A body of mass 20kg falls from rest through a height of 10m and comes to rest having penerated a distance of 9.8m into sandy ground calculate the average force exerted by the sand in bringing the body to rest(take g=10m/s^2)
get crash speed
(1/2) m v^2 = m g h
v = sqrt (2 g h) (but you knew that, right?)
v = sqrt (2*9.81*10) = 14 meters/second
momentum at crash = m v = 20 * 14 = 280 kg m/s
calculate time to stop
average stop speed = 7 m/s
stop distance = 9.8 meters
t = stop time = 9.8 m / 7 m/s = 1.4 seconds
average force = change of momentum / time to stop = 280 /1.4 = 200 Newtons
To calculate the average force exerted by the sand in bringing the body to rest, you can use the concept of work and energy.
1. First, calculate the potential energy of the body when it falls through a height of 10m. The formula for potential energy is given by:
Potential Energy = mass × gravity × height
Potential Energy = 20kg × 10m/s² × 10m
Potential Energy = 2000 Joules
2. Next, calculate the work done by the sand in stopping the body. The work done is equal to the change in mechanical energy, which is the difference between the initial potential energy and the final kinetic energy.

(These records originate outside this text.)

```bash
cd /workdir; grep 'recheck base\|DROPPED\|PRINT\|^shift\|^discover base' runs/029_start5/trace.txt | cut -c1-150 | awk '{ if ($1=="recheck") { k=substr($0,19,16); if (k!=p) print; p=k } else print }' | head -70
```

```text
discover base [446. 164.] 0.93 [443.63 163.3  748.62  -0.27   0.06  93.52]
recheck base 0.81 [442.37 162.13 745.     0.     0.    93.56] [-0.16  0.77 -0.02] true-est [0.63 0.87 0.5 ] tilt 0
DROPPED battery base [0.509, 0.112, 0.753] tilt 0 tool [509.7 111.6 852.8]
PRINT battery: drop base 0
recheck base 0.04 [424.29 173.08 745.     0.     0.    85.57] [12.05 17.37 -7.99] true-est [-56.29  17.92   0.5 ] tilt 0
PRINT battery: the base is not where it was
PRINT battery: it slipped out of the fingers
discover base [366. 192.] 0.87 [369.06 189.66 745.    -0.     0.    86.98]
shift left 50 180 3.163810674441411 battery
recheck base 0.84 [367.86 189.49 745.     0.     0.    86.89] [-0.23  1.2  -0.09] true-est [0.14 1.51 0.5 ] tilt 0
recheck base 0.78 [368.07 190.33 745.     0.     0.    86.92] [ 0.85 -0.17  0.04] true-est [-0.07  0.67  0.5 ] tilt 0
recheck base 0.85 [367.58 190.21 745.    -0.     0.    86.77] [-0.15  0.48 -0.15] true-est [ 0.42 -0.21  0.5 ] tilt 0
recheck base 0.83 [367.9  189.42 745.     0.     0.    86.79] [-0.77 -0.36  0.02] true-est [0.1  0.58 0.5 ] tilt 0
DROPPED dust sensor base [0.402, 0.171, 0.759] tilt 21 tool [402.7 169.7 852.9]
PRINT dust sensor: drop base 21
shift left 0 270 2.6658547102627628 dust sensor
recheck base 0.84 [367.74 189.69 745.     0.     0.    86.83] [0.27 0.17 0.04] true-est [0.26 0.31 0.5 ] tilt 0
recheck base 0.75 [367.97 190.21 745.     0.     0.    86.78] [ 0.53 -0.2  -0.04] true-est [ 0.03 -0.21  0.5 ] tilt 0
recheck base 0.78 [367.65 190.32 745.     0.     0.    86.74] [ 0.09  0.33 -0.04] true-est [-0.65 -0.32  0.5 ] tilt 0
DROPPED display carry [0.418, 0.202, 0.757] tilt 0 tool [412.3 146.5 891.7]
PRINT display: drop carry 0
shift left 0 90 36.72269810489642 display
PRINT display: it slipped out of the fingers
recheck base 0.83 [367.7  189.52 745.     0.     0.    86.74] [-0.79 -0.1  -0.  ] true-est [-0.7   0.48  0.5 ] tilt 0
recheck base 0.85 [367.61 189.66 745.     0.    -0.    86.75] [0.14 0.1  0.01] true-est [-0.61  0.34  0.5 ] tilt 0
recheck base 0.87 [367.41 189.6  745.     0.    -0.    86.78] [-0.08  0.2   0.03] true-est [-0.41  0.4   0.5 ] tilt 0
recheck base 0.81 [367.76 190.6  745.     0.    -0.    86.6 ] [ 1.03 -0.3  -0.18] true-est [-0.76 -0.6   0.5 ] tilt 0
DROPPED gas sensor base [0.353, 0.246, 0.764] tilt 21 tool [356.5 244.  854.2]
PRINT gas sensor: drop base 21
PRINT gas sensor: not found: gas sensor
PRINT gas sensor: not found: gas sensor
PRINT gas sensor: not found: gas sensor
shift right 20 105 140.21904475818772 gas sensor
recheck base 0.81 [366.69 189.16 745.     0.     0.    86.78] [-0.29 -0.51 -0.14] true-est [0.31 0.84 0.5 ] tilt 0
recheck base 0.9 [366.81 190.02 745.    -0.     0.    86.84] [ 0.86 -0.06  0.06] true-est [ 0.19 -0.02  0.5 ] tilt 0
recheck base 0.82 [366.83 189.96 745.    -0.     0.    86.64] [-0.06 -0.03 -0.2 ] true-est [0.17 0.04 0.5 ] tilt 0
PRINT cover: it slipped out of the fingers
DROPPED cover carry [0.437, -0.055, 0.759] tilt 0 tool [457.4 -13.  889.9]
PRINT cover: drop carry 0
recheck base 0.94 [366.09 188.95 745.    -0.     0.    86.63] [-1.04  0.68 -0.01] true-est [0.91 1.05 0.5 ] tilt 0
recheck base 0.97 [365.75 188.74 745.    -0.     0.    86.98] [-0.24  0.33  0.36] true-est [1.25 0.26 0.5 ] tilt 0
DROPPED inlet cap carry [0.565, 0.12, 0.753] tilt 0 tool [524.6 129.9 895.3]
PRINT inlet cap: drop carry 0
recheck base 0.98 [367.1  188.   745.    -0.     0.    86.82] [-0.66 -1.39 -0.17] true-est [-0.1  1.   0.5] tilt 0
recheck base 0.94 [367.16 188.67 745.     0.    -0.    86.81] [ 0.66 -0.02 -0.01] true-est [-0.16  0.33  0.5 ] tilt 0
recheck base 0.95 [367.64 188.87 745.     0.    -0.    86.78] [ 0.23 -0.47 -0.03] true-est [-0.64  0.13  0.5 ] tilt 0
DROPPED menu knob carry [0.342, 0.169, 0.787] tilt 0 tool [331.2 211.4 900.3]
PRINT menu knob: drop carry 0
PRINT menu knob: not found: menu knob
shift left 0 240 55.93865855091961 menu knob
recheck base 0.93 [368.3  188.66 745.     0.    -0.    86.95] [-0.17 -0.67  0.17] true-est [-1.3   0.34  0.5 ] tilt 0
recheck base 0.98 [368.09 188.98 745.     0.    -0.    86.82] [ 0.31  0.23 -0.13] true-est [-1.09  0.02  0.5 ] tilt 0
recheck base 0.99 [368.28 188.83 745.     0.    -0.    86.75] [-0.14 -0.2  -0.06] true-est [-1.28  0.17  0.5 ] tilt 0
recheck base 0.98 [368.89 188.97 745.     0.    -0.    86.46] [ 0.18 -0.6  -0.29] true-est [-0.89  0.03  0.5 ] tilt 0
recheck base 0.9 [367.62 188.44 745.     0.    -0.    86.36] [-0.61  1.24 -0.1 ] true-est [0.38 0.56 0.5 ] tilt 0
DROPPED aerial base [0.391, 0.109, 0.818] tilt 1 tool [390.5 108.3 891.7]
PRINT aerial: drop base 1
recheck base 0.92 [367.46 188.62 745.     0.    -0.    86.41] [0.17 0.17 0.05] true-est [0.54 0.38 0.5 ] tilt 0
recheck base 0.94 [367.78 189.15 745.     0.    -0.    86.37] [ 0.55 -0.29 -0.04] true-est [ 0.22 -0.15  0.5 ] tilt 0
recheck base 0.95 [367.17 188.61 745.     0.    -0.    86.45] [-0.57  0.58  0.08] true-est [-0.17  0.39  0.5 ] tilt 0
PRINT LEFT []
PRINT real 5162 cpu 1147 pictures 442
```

Work Done = Change in Mechanical Energy
Work Done = Final Kinetic Energy - Initial Potential Energy
Since the body comes to rest, the final kinetic energy is zero. Therefore:
Work Done = 0 - 2000 Joules
Work Done = -2000 Joules
3. Finally, calculate the average force exerted by the sand using the work-energy principle:
Average Force = Work Done / Distance
Average Force = -2000 Joules / 9.8m
Average Force ≈ -204.08 Newtons
Note: The negative sign indicates that the average force exerted by the sand is in the opposite direction of the body's displacement.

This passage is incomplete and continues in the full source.